The first time the boy managed to get the revolver up and fire, he felt a second’s elation before the hard palm cracked across his cheek anyway, joy becoming frustration that made him want to scream.

“I got you,” he said to the old man’s retreating back, “before you
got me—
you had no call to hit me! That wasn’t fair.”

The old man turned, tapping his stomach.

“You shot me
here
. That won’t stop a zombie—hell, that won’t even slow him down.”

He walked toward the boy, one finger touching the brim of his hat.

“The body don’t matter to these things, boy. It’s the brain. Destroy the brain, destroy the—”

He stopped as the gun snapped up, nearly touching the end of his nose, steady in the boy’s hand. His mouth twitched.

“That’s good, but—”

He whipped up a hand to slap the boy’s red, swollen cheek, but checked the swing at the sharp click of the revolver dry-firing in his face. His mouth twitched again.

“Good. I—”

Click-click-click—

The boy stared into his dark eyes, pulling the trigger again and again, making sure the old man heard the hammer fall every time. He stopped when he realized he’d fired eight imaginary shots from a six-shooter, and lowered the gun.

They stood, silence spinning out between them for what felt like a long time. Then that hard slash of a mouth quirked at the corners.

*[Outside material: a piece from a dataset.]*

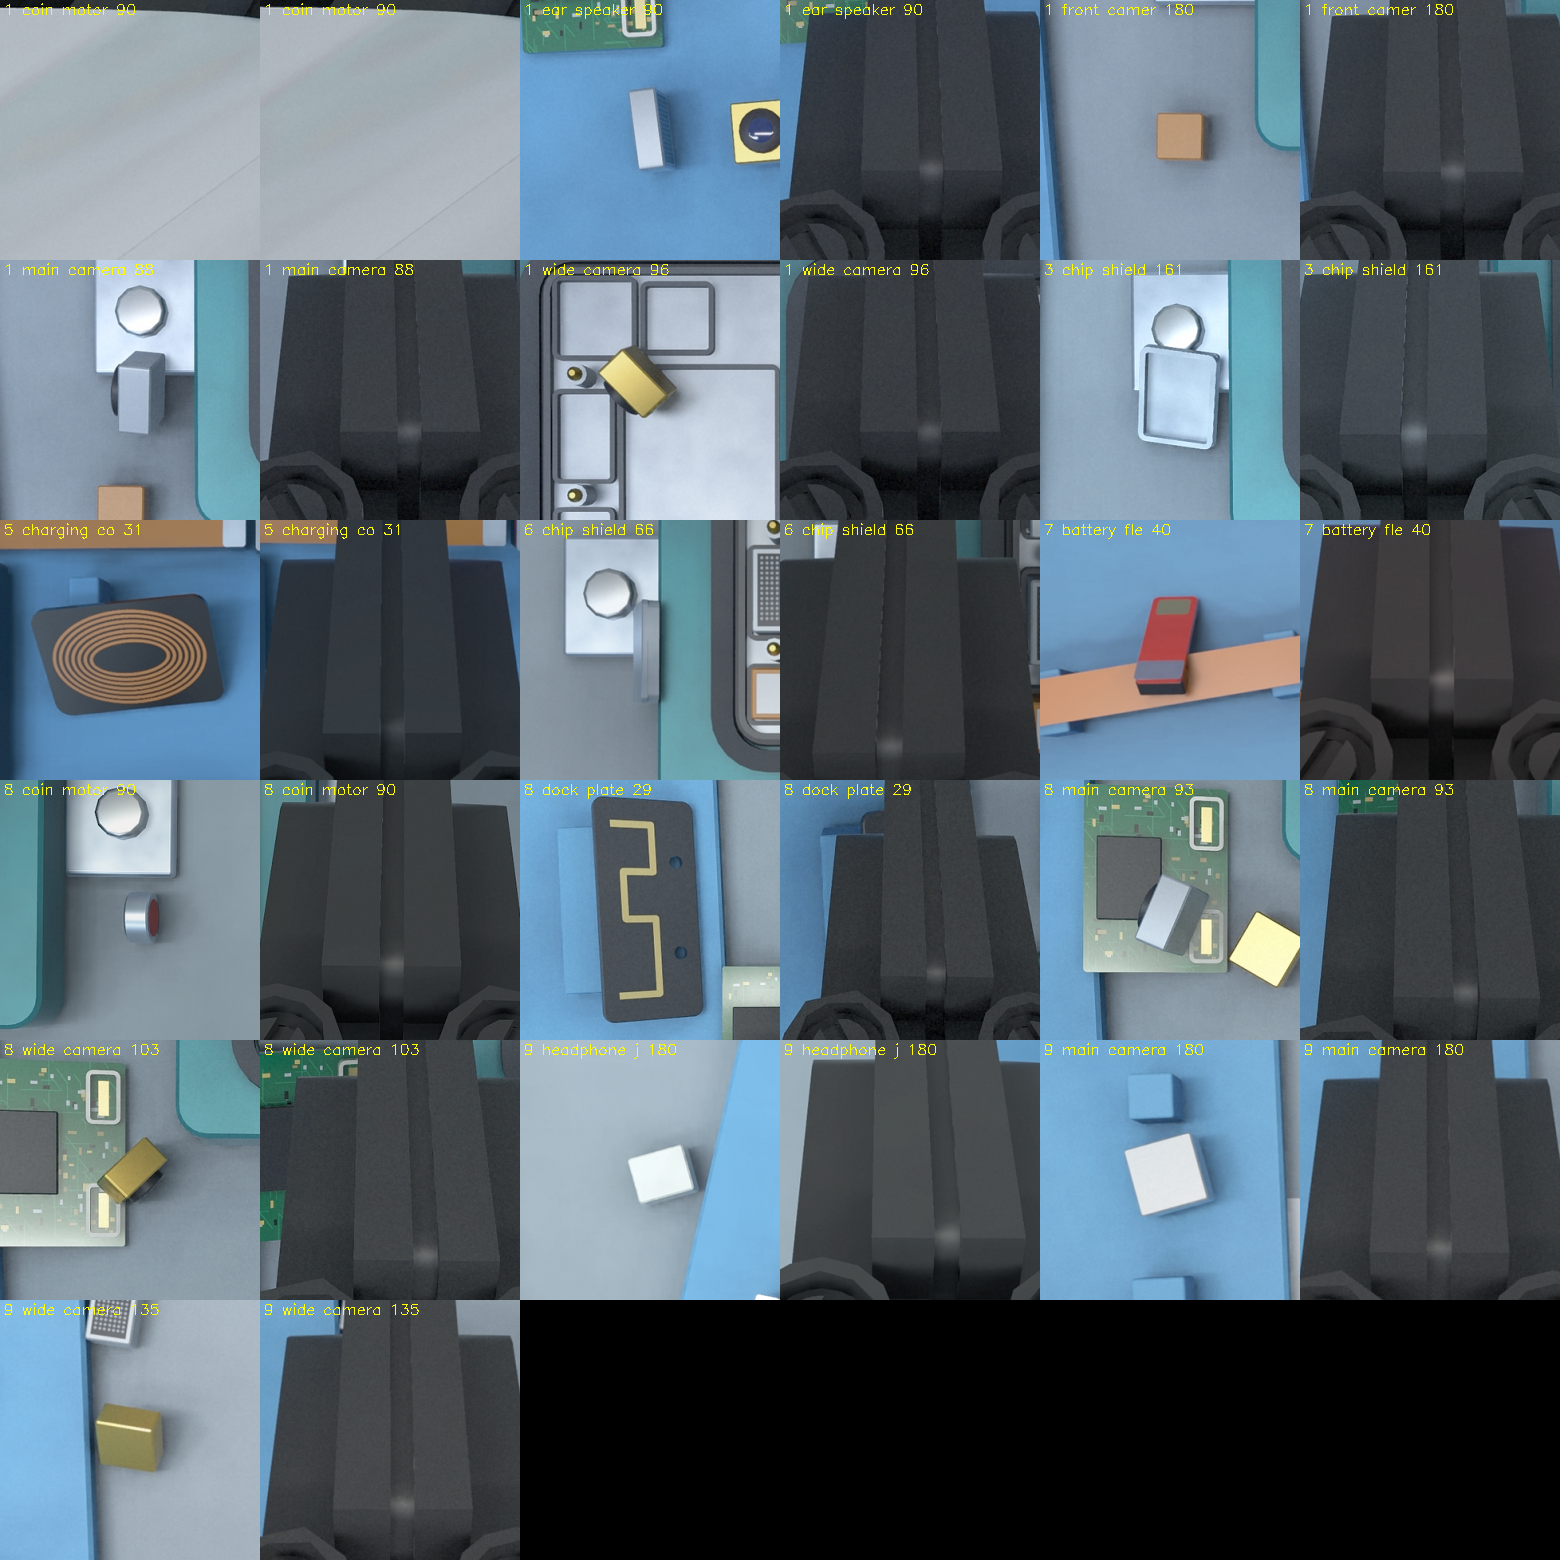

“Don’t spray lead like that unless you can pull fresh ammo out of your ass. I know I can’t. We only have what we carry.”

He spun on his heel.

“Let’s move.”

             

On the fourth morning, the boy realized they were traveling in a curve. Each day they walked in a more or less straight line, following the occasional road crossing their path awhile if it was going in the right direction, but striking out cross-country again as soon as it turned the wrong way. In the morning, though, they set out in a different direction than they’d traveled the previous day: they’d been moving east, then turned northeast, then north, and were now heading almost due west. When he asked about it, all the old man would say was “Got somethin’ to do,” and would speak no more on the subject.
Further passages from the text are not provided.